Finalize the conceptual marsh units.
a) Add field "COLORID" to cycle through integers from 0 to 9 to be used for coloring the marsh units. This field is used for display purposes only to distinguish between each marsh unit.
b) Add field "FLG" to flag anomalous marsh units based on absence of vegetation, elevation and surface area. The flags are calculated in their respective shapefile (i.e., elevation flags are calculated in the elevation shapefile). Set FLG to (-1) no vegetated area in the marsh unit; (-10) marsh unit elevation higher than the 99.8 percentile; (-100) marsh unit elevation less than 0.2 percentile; (-200) greater than 25 percent of the marsh unit elevation is hydro-flattened; (-1000) marsh unit surface area less than 900 m^2; and (0) no flag. Combination of negative values indicates a combination of flags. For example, -1001 indicates no vegetated area and area less than 900 m^2.

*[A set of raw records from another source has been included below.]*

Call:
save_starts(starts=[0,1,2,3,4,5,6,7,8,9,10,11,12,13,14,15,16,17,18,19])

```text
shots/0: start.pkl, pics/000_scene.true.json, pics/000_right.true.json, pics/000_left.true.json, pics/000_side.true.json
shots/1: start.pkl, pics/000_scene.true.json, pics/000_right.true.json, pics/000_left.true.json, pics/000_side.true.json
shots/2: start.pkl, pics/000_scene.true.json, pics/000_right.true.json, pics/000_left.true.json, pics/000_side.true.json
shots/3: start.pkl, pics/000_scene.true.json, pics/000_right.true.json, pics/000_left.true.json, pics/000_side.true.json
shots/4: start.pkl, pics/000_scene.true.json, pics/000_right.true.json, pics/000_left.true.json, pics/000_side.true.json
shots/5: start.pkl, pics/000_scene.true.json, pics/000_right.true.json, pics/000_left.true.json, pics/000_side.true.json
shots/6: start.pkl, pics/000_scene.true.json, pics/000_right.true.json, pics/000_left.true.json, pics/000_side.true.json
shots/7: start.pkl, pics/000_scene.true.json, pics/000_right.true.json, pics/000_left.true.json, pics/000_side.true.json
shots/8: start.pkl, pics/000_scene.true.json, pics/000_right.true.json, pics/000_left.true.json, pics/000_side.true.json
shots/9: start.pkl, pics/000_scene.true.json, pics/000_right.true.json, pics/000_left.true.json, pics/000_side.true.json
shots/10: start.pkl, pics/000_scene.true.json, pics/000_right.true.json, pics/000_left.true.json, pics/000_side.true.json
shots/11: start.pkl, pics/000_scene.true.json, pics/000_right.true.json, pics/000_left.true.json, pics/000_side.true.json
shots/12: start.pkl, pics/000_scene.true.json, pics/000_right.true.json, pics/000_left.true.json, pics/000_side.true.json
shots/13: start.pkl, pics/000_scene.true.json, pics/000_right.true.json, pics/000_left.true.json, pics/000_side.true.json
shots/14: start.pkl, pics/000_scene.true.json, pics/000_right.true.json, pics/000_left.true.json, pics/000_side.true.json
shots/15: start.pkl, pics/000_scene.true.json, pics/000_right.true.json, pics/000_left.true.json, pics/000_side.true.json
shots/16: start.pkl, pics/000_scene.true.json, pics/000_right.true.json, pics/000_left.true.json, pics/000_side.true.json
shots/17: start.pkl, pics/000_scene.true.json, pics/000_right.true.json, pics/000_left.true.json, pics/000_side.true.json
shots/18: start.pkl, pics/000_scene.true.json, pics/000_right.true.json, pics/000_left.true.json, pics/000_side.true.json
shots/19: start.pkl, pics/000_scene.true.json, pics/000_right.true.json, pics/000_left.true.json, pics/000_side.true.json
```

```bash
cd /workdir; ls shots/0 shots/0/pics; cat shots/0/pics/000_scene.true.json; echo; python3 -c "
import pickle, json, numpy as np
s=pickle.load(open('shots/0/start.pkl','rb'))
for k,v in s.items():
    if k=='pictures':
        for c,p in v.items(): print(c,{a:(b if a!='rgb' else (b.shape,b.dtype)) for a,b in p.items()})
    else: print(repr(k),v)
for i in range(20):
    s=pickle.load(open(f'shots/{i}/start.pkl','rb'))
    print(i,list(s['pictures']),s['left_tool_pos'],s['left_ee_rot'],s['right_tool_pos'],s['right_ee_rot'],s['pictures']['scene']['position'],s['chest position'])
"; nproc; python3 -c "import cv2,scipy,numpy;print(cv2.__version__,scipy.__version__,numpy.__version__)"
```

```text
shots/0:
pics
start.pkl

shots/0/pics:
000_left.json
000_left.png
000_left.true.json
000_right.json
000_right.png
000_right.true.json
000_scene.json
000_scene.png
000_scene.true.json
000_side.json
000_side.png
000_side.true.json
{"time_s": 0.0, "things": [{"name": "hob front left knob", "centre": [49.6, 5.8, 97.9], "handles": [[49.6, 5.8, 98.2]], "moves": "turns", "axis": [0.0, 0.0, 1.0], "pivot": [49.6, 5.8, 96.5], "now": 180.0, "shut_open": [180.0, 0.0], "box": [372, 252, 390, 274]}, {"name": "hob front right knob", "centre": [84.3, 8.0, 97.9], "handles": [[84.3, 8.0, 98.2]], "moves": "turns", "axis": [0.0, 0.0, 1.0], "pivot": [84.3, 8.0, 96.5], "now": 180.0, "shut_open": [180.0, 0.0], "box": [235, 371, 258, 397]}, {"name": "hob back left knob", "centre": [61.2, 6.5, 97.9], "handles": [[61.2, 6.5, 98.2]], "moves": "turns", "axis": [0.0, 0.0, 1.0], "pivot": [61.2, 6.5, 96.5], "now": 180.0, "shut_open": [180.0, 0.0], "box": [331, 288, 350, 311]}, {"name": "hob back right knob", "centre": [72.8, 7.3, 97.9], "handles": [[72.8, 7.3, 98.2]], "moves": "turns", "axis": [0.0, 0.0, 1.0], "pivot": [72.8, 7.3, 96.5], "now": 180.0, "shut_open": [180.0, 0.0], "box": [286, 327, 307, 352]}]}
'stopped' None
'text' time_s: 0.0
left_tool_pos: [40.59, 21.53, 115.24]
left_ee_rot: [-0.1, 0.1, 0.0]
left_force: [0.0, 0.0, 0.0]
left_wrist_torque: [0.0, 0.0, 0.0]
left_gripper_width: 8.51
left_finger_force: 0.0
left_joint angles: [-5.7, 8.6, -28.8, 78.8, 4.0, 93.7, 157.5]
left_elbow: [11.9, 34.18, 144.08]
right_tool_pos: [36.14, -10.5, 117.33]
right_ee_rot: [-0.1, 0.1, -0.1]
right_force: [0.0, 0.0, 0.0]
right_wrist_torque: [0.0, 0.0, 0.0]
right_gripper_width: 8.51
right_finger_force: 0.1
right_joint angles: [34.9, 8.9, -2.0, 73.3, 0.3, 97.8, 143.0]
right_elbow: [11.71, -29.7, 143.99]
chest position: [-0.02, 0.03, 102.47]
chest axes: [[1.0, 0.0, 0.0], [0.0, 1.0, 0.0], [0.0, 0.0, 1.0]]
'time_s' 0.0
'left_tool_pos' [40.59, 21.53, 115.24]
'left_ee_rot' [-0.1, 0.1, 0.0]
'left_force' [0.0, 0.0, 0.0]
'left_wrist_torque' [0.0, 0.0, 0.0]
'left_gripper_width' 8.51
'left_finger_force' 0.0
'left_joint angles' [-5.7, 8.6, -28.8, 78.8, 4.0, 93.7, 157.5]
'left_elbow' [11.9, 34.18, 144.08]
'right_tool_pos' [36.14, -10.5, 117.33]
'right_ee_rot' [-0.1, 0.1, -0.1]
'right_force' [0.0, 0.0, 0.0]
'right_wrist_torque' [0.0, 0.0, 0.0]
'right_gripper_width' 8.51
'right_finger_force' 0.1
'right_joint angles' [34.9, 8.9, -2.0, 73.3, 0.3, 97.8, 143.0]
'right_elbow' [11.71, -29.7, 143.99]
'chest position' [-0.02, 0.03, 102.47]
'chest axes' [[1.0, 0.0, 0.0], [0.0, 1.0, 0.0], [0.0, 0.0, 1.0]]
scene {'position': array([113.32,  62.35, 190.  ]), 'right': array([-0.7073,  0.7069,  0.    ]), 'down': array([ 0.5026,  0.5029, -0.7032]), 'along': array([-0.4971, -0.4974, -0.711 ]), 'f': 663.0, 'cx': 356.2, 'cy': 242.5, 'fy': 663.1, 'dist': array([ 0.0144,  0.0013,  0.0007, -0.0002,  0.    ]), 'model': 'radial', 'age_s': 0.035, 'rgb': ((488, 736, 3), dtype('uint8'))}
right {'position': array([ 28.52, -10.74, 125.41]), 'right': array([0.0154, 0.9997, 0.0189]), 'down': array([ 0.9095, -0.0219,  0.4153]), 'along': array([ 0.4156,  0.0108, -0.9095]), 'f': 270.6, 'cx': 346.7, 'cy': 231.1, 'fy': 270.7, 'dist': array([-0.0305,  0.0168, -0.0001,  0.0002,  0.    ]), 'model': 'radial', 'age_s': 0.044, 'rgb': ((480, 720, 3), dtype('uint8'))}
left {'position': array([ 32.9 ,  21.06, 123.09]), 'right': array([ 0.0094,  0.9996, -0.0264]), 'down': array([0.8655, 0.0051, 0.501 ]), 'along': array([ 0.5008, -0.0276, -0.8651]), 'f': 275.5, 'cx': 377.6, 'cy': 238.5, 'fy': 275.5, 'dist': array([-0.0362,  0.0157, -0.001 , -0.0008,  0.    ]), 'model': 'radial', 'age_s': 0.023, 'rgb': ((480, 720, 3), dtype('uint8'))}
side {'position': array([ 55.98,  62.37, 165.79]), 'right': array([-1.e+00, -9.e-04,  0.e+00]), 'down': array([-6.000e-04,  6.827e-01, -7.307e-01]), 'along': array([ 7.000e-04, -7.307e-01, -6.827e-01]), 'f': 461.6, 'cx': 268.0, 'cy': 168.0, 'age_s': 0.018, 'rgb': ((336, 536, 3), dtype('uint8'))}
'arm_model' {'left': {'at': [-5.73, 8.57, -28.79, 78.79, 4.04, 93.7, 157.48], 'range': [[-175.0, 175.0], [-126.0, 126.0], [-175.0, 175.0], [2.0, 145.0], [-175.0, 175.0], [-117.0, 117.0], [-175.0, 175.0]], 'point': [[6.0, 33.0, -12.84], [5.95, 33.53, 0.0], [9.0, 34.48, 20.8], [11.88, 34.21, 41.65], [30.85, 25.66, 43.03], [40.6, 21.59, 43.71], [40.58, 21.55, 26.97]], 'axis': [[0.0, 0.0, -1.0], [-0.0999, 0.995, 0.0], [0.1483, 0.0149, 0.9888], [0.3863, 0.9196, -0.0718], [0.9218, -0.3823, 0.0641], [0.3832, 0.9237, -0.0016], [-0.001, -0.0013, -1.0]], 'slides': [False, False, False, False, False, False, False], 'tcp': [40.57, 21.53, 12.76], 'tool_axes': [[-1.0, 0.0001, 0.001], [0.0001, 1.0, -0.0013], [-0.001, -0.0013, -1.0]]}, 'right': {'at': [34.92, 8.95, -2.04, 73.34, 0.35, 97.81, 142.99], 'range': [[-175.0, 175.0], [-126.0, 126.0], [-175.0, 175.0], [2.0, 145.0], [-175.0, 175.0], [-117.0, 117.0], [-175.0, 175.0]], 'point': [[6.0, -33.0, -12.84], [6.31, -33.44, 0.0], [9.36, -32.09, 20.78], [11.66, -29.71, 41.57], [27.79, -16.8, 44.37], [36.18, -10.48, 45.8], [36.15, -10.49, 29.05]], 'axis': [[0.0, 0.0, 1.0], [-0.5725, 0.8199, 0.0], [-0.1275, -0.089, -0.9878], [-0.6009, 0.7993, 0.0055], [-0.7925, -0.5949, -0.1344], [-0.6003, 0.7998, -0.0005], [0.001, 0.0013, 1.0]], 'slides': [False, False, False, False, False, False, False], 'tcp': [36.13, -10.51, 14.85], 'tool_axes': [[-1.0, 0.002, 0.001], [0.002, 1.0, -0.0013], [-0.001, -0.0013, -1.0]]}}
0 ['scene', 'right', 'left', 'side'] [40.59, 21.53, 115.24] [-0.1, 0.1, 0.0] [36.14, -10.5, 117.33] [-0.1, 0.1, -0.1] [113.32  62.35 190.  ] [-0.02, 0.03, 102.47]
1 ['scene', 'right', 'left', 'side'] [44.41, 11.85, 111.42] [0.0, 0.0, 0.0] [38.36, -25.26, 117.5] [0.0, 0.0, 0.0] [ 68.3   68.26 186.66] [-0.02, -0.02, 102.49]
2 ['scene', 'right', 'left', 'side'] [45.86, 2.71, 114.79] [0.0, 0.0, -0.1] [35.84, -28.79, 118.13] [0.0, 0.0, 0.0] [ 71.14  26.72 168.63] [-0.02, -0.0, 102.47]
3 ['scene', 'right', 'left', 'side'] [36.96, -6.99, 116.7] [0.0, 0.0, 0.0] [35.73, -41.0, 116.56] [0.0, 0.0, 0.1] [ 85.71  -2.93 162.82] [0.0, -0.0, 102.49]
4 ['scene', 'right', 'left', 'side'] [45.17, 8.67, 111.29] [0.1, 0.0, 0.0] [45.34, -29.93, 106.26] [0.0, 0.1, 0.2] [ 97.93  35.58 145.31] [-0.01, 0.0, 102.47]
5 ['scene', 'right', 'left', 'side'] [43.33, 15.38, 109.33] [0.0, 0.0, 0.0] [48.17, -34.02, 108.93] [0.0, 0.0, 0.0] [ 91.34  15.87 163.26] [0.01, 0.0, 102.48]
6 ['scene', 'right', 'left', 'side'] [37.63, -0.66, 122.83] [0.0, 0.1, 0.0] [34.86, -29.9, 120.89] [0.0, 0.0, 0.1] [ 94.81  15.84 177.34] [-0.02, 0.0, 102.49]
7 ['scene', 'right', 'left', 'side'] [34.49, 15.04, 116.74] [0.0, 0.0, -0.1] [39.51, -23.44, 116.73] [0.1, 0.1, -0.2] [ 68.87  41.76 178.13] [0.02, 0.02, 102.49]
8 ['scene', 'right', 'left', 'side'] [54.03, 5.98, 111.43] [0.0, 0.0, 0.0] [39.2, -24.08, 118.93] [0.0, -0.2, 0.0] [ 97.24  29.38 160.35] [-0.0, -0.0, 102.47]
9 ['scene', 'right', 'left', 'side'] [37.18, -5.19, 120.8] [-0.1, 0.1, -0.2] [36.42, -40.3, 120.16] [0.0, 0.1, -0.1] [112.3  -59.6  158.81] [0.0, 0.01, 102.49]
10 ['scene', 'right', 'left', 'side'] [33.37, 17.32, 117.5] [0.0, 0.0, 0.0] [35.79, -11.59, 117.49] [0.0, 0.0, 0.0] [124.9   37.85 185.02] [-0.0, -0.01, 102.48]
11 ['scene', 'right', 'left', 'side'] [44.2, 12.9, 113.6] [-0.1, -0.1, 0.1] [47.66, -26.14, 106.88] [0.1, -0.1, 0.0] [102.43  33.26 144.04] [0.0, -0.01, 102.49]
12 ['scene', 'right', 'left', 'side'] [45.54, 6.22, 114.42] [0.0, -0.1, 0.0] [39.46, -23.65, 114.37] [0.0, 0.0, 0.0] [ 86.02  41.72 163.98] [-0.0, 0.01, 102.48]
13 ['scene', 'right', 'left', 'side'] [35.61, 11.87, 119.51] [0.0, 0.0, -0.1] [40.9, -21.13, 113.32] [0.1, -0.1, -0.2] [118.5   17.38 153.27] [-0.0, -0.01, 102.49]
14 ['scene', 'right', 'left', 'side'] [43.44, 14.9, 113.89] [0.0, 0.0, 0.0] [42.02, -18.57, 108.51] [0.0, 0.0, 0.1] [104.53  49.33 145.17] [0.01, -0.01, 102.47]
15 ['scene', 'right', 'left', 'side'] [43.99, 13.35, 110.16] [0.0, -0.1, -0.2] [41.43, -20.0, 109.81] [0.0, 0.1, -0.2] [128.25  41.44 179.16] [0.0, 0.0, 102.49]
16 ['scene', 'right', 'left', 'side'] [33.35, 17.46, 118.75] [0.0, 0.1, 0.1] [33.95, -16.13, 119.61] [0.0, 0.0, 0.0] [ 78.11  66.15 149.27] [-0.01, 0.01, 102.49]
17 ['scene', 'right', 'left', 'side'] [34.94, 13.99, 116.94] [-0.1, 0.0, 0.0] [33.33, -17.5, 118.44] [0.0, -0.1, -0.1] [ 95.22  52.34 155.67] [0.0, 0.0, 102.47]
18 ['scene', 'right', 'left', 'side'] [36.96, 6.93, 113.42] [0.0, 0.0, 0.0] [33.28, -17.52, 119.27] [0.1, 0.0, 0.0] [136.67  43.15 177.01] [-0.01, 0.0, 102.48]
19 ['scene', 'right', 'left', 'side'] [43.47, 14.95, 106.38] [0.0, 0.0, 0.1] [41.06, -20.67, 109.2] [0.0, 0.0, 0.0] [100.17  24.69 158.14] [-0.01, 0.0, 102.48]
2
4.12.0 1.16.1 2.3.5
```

c) Rearrange field names and change the projection for better performance of web services with online base maps. PROJECT(Input coordinate system=NAD 1983 UTM Zone 18N; Output coordinate system=WGS 1984 Web Mercator Auxiliary Sphere; Geographic transformation=WGS 1984 (ITRF00) to NAD 1983) the feature dataset to obtain the final conceptual marsh units [CMU_BW.shp].